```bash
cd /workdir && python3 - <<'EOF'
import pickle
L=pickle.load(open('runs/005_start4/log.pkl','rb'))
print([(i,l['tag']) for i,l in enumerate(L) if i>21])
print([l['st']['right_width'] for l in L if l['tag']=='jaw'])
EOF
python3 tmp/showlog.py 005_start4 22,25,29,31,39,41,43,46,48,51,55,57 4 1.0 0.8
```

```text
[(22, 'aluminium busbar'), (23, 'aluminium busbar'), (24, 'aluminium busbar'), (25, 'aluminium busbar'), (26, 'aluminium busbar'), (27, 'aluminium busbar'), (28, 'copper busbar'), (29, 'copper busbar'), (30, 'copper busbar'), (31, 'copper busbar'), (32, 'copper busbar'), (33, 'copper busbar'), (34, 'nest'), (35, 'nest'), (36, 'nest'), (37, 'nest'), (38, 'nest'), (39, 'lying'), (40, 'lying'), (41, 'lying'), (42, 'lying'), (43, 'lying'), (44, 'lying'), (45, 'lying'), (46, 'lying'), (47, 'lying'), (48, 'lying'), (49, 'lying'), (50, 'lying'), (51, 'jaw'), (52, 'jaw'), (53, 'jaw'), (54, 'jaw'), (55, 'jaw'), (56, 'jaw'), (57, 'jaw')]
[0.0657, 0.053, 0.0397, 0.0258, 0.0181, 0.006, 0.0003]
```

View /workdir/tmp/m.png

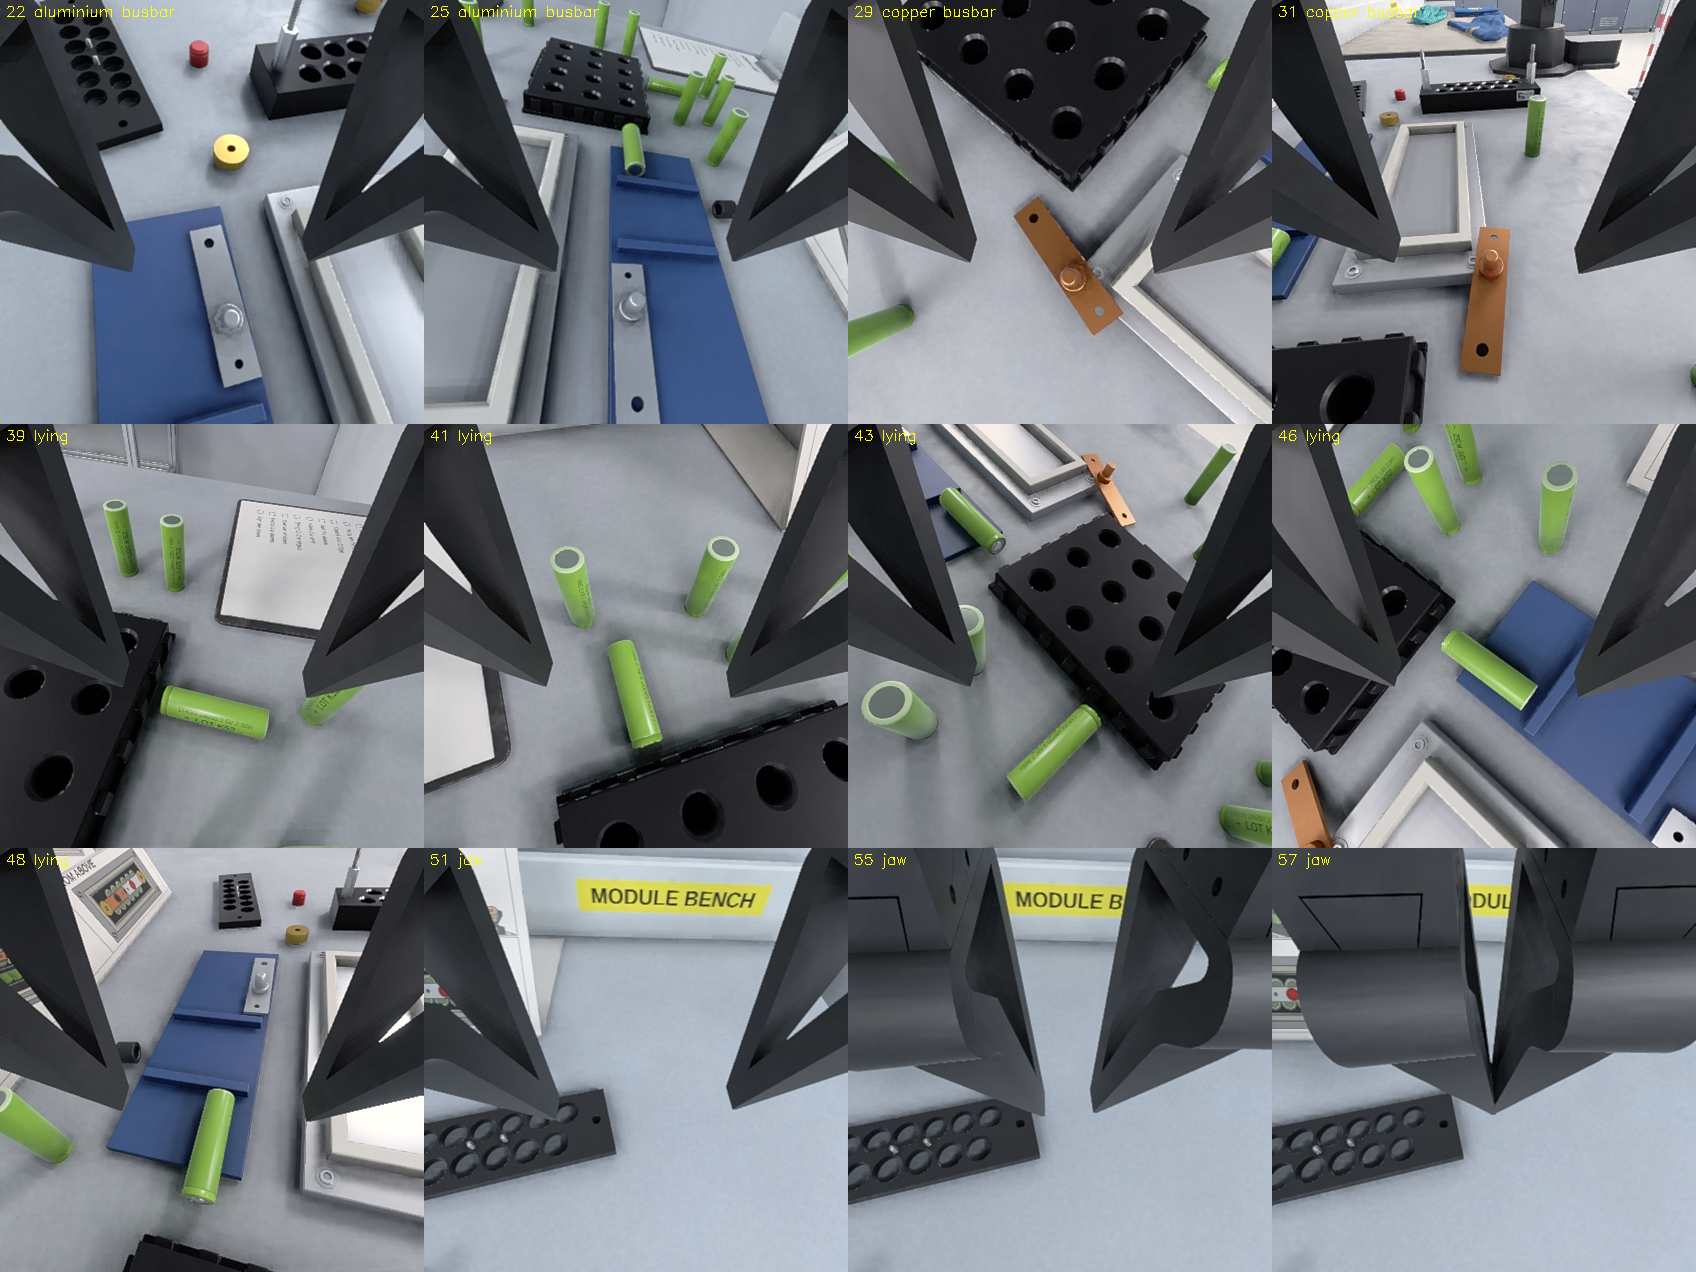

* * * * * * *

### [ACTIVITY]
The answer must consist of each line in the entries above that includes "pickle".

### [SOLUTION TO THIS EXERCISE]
import pickle
L=pickle.load(open('runs/005_start4/log.pkl','rb'))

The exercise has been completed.